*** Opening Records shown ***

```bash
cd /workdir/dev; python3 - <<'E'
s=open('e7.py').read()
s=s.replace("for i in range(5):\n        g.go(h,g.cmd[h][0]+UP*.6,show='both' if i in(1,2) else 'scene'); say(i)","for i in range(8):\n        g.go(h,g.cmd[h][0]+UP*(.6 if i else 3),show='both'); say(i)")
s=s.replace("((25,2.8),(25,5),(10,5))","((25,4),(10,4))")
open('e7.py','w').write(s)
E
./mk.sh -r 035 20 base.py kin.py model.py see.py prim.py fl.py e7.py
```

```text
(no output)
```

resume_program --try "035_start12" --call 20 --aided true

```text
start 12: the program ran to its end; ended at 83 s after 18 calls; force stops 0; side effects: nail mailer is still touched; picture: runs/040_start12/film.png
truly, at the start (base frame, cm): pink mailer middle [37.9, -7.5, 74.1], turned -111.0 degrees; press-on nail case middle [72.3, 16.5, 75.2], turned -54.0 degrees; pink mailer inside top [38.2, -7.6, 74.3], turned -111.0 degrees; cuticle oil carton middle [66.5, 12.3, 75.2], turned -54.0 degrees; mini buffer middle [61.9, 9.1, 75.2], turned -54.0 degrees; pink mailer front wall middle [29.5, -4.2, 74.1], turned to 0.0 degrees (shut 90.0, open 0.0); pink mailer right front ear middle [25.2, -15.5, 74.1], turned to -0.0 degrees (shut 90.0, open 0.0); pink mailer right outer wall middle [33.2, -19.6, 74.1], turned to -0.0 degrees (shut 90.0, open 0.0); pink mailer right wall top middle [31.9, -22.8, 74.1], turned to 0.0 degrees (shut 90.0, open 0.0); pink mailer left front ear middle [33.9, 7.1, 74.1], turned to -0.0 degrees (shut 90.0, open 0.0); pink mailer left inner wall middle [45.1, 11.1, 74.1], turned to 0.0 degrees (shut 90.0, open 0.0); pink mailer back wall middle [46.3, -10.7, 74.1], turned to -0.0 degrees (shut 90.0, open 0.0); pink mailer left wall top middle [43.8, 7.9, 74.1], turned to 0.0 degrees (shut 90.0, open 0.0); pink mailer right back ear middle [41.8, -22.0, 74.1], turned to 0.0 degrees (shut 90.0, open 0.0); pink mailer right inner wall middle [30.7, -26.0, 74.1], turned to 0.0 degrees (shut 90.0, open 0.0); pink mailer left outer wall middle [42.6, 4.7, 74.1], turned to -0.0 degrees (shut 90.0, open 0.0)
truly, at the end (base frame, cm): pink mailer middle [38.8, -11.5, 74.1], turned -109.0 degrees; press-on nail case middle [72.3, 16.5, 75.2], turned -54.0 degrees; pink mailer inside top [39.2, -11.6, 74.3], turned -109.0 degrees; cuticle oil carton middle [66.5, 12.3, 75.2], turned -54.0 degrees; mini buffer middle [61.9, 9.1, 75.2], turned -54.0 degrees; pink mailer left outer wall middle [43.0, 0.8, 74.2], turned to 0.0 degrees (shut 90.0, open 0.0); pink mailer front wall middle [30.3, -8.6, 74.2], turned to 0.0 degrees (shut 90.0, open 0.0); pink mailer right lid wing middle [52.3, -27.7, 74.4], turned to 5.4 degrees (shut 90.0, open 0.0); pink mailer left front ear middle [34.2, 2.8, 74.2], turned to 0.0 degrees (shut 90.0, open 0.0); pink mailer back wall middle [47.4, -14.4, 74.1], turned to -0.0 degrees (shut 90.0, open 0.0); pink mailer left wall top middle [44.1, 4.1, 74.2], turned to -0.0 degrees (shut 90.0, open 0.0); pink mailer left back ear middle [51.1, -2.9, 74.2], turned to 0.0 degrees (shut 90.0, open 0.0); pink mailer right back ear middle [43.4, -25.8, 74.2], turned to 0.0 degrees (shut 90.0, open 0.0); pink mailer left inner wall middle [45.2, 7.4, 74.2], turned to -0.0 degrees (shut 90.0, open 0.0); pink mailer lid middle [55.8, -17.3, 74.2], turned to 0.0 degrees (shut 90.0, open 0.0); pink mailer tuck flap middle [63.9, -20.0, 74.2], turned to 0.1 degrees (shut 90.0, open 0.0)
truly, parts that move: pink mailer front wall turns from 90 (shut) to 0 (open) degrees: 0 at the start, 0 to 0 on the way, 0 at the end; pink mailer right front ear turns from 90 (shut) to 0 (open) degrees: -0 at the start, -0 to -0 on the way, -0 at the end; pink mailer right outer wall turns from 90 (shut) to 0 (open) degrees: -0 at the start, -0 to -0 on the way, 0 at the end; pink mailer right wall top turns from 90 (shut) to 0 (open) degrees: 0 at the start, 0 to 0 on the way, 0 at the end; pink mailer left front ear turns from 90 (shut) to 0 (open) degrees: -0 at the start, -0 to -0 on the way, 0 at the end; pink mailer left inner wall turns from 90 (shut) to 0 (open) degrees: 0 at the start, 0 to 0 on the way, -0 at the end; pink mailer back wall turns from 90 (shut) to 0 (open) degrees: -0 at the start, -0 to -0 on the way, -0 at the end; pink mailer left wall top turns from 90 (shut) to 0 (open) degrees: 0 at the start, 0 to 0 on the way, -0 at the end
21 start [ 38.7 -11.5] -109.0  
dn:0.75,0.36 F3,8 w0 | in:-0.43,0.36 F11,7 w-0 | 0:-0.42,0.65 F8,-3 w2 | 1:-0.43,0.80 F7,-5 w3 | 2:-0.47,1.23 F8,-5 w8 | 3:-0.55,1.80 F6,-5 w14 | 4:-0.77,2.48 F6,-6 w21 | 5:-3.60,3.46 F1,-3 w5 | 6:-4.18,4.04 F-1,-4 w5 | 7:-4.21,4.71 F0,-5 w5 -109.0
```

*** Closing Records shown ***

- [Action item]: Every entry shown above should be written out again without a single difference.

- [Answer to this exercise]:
```bash
cd /workdir/dev; python3 - <<'E'
s=open('e7.py').read()
s=s.replace("for i in range(5):\n        g.go(h,g.cmd[h][0]+UP*.6,show='both' if i in(1,2) else 'scene'); say(i)","for i in range(8):\n        g.go(h,g.cmd[h][0]+UP*(.6 if i else 3),show='both'); say(i)")
s=s.replace("((25,2.8),(25,5),(10,5))","((25,4),(10,4))")
open('e7.py','w').write(s)
E
./mk.sh -r 035 20 base.py kin.py model.py see.py prim.py fl.py e7.py
```

```text
(no output)
```

resume_program --try "035_start12" --call 20 --aided true

```text
start 12: the program ran to its end; ended at 83 s after 18 calls; force stops 0; side effects: nail mailer is still touched; picture: runs/040_start12/film.png
truly, at the start (base frame, cm): pink mailer middle [37.9, -7.5, 74.1], turned -111.0 degrees; press-on nail case middle [72.3, 16.5, 75.2], turned -54.0 degrees; pink mailer inside top [38.2, -7.6, 74.3], turned -111.0 degrees; cuticle oil carton middle [66.5, 12.3, 75.2], turned -54.0 degrees; mini buffer middle [61.9, 9.1, 75.2], turned -54.0 degrees; pink mailer front wall middle [29.5, -4.2, 74.1], turned to 0.0 degrees (shut 90.0, open 0.0); pink mailer right front ear middle [25.2, -15.5, 74.1], turned to -0.0 degrees (shut 90.0, open 0.0); pink mailer right outer wall middle [33.2, -19.6, 74.1], turned to -0.0 degrees (shut 90.0, open 0.0); pink mailer right wall top middle [31.9, -22.8, 74.1], turned to 0.0 degrees (shut 90.0, open 0.0); pink mailer left front ear middle [33.9, 7.1, 74.1], turned to -0.0 degrees (shut 90.0, open 0.0); pink mailer left inner wall middle [45.1, 11.1, 74.1], turned to 0.0 degrees (shut 90.0, open 0.0); pink mailer back wall middle [46.3, -10.7, 74.1], turned to -0.0 degrees (shut 90.0, open 0.0); pink mailer left wall top middle [43.8, 7.9, 74.1], turned to 0.0 degrees (shut 90.0, open 0.0); pink mailer right back ear middle [41.8, -22.0, 74.1], turned to 0.0 degrees (shut 90.0, open 0.0); pink mailer right inner wall middle [30.7, -26.0, 74.1], turned to 0.0 degrees (shut 90.0, open 0.0); pink mailer left outer wall middle [42.6, 4.7, 74.1], turned to -0.0 degrees (shut 90.0, open 0.0)
truly, at the end (base frame, cm): pink mailer middle [38.8, -11.5, 74.1], turned -109.0 degrees; press-on nail case middle [72.3, 16.5, 75.2], turned -54.0 degrees; pink mailer inside top [39.2, -11.6, 74.3], turned -109.0 degrees; cuticle oil carton middle [66.5, 12.3, 75.2], turned -54.0 degrees; mini buffer middle [61.9, 9.1, 75.2], turned -54.0 degrees; pink mailer left outer wall middle [43.0, 0.8, 74.2], turned to 0.0 degrees (shut 90.0, open 0.0); pink mailer front wall middle [30.3, -8.6, 74.2], turned to 0.0 degrees (shut 90.0, open 0.0); pink mailer right lid wing middle [52.3, -27.7, 74.4], turned to 5.4 degrees (shut 90.0, open 0.0); pink mailer left front ear middle [34.2, 2.8, 74.2], turned to 0.0 degrees (shut 90.0, open 0.0); pink mailer back wall middle [47.4, -14.4, 74.1], turned to -0.0 degrees (shut 90.0, open 0.0); pink mailer left wall top middle [44.1, 4.1, 74.2], turned to -0.0 degrees (shut 90.0, open 0.0); pink mailer left back ear middle [51.1, -2.9, 74.2], turned to 0.0 degrees (shut 90.0, open 0.0); pink mailer right back ear middle [43.4, -25.8, 74.2], turned to 0.0 degrees (shut 90.0, open 0.0); pink mailer left inner wall middle [45.2, 7.4, 74.2], turned to -0.0 degrees (shut 90.0, open 0.0); pink mailer lid middle [55.8, -17.3, 74.2], turned to 0.0 degrees (shut 90.0, open 0.0); pink mailer tuck flap middle [63.9, -20.0, 74.2], turned to 0.1 degrees (shut 90.0, open 0.0)
truly, parts that move: pink mailer front wall turns from 90 (shut) to 0 (open) degrees: 0 at the start, 0 to 0 on the way, 0 at the end; pink mailer right front ear turns from 90 (shut) to 0 (open) degrees: -0 at the start, -0 to -0 on the way, -0 at the end; pink mailer right outer wall turns from 90 (shut) to 0 (open) degrees: -0 at the start, -0 to -0 on the way, 0 at the end; pink mailer right wall top turns from 90 (shut) to 0 (open) degrees: 0 at the start, 0 to 0 on the way, 0 at the end; pink mailer left front ear turns from 90 (shut) to 0 (open) degrees: -0 at the start, -0 to -0 on the way, 0 at the end; pink mailer left inner wall turns from 90 (shut) to 0 (open) degrees: 0 at the start, 0 to 0 on the way, -0 at the end; pink mailer back wall turns from 90 (shut) to 0 (open) degrees: -0 at the start, -0 to -0 on the way, -0 at the end; pink mailer left wall top turns from 90 (shut) to 0 (open) degrees: 0 at the start, 0 to 0 on the way, -0 at the end
21 start [ 38.7 -11.5] -109.0  
dn:0.75,0.36 F3,8 w0 | in:-0.43,0.36 F11,7 w-0 | 0:-0.42,0.65 F8,-3 w2 | 1:-0.43,0.80 F7,-5 w3 | 2:-0.47,1.23 F8,-5 w8 | 3:-0.55,1.80 F6,-5 w14 | 4:-0.77,2.48 F6,-6 w21 | 5:-3.60,3.46 F1,-3 w5 | 6:-4.18,4.04 F-1,-4 w5 | 7:-4.21,4.71 F0,-5 w5 -109.0
```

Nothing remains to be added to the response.